My Nana died from suicide when I was a young teenager. When Mum came back from her trip to New Zealand to plan her mother’s funeral, she told us that Nana had been in Transcendental Meditation before she died. This information was a massive relief to Mum. That’s why Nana did this. Transcendental Meditation was dangerous. It was evil, risky behaviour that danced with the devil.
Somehow, the severe mental health issues Nana faced her whole life were forgotten. And the fact that her husband committed suicide a few years earlier. That’s not why she went down this path. It was meditation’s fault.

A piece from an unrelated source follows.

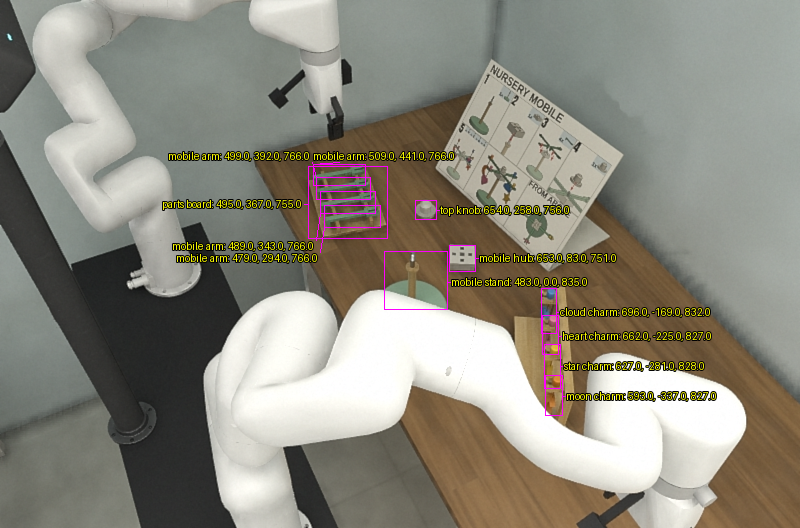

This was an expected reaction from my mum. I grew up church-hopping around the pentecostal scene of the Gold Coast (my parents were in lockstep with each other, and the church) and their message was clear: ‘New Age’ is an ever-present danger to be fearful of.
New Age was a big, scary word that covered a range of practices that, I was told, was a highway line to hell. Literally. Yoga, reiki, crystals, meditation, clairvoyance. I was taught that these practices could make you feel really good, but it was a trick. The happy feeling you feel while meditating was actually demons masquerading as feel good vibes to suck you in.
I think the worst part of this scary and forbidden category was that it was everywhere outside the walls of church and home. It was friends talking about crystals or karate classes. It was a Sweet Valley Twins book with an Ouija board plot point, it was a teacher talking about meditation. Not partaking in these practices didn’t seem to be safe enough – talking about them or learning about them was enough to be in the category of dabbling. I thought it may somehow sneak up and get me if I didn’t concentrate hard enough to stay away from it all.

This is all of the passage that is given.